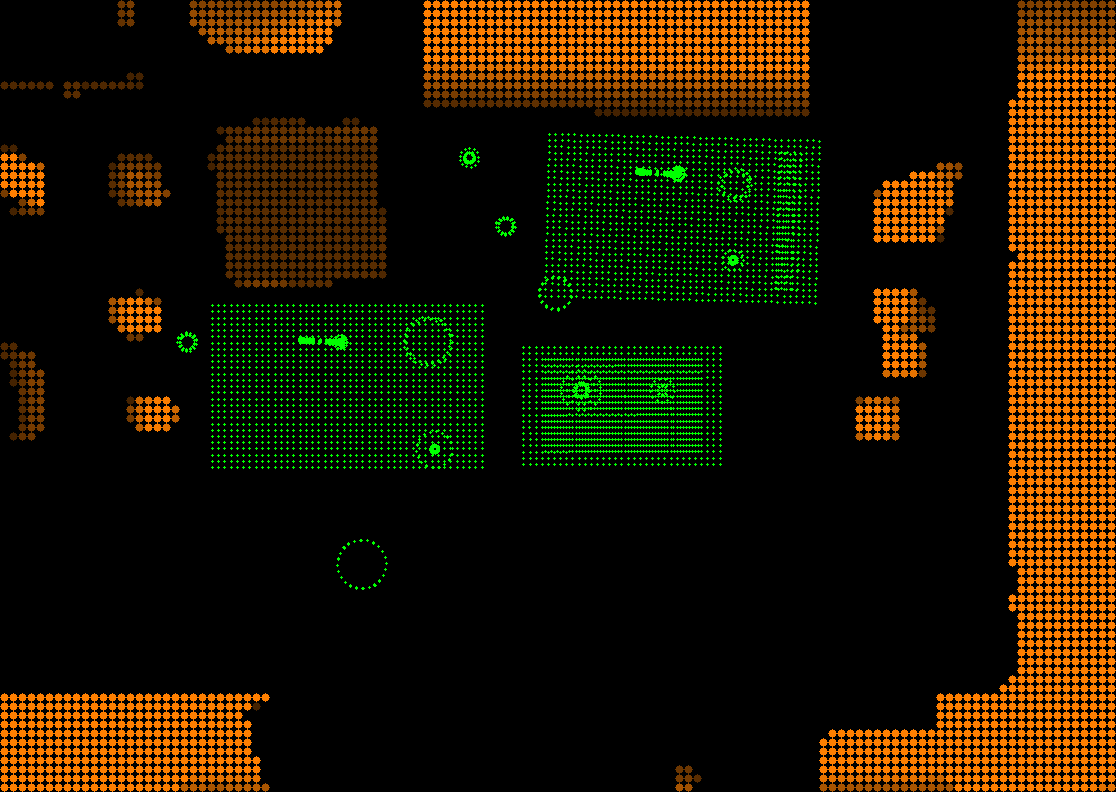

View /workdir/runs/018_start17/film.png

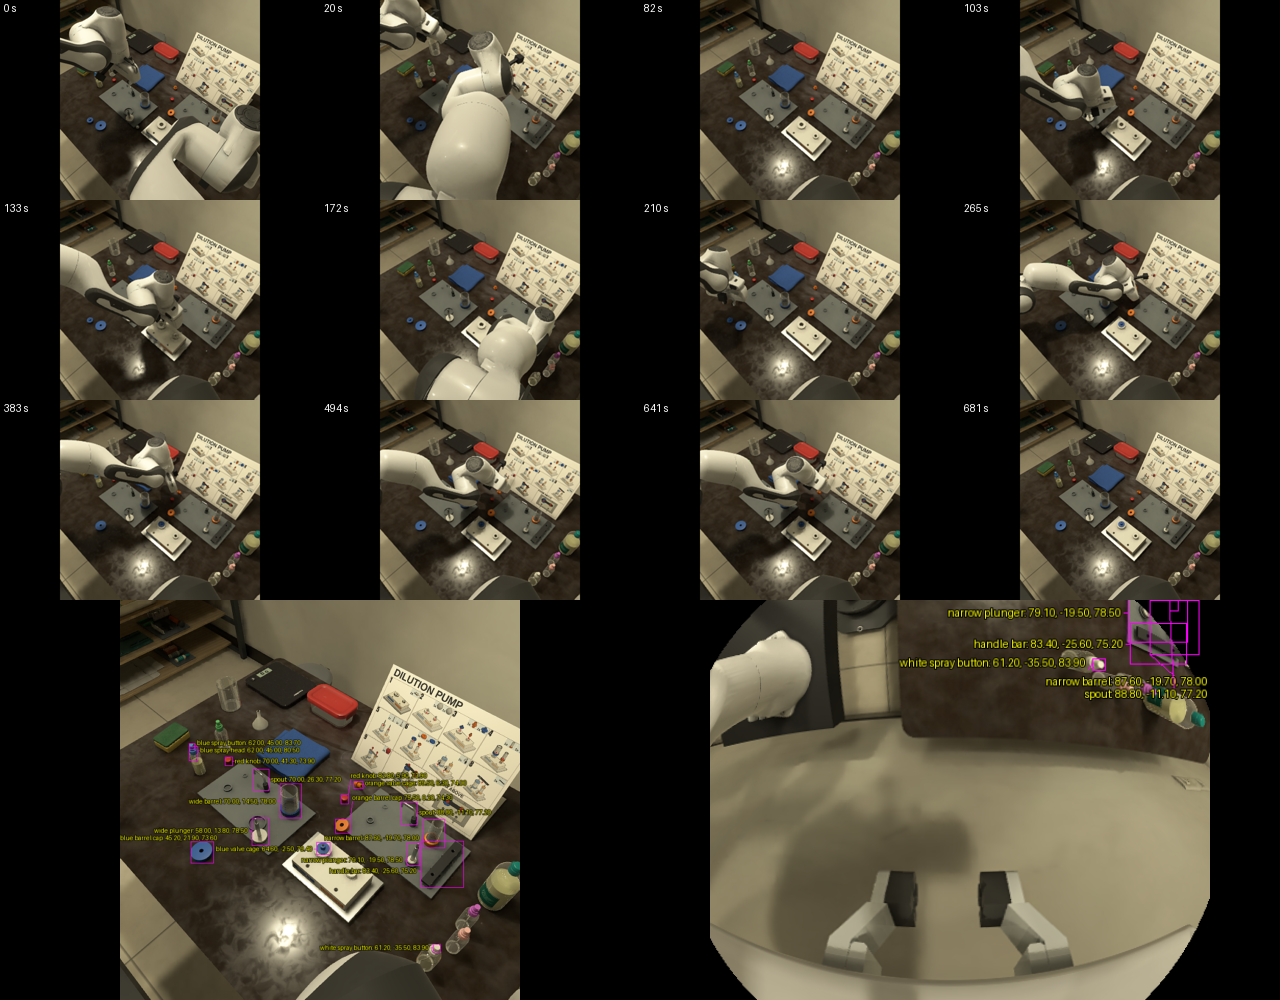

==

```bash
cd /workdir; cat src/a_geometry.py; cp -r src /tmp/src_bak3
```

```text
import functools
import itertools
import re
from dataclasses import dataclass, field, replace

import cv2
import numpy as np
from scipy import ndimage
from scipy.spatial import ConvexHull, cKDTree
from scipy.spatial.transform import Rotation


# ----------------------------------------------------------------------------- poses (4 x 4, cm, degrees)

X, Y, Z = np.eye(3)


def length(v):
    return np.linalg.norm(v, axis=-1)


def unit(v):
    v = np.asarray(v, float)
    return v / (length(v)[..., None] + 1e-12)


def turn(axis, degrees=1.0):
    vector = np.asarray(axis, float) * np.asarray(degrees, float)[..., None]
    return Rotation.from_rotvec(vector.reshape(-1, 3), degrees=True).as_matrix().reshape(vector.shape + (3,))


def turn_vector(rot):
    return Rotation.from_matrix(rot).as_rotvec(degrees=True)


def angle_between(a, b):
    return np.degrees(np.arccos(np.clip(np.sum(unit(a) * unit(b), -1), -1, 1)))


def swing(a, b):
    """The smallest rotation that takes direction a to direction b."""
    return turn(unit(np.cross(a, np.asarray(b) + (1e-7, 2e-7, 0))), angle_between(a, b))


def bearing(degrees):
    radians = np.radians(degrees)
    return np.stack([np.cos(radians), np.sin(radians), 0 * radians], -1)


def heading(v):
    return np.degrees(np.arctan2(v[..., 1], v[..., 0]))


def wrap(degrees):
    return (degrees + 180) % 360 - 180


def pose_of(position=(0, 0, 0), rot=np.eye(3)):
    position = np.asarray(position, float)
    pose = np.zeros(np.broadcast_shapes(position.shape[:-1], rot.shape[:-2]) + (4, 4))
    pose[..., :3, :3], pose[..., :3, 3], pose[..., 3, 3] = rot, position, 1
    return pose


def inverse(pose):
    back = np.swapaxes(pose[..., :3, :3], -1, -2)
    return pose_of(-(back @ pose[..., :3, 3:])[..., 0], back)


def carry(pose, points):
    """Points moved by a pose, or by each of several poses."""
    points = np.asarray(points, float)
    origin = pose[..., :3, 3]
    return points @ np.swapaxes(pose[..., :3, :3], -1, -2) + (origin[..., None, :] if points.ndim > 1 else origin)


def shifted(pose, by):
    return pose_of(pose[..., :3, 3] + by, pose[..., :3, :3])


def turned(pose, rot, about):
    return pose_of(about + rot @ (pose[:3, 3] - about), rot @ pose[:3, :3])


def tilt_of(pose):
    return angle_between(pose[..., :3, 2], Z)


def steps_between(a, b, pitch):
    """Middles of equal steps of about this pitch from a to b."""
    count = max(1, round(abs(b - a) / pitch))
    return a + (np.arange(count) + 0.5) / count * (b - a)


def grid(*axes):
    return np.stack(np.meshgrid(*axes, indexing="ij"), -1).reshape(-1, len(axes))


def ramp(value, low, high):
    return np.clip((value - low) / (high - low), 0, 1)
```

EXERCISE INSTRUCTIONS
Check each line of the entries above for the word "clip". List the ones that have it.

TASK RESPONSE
    return np.degrees(np.arccos(np.clip(np.sum(unit(a) * unit(b), -1), -1, 1)))
    return np.clip((value - low) / (high - low), 0, 1)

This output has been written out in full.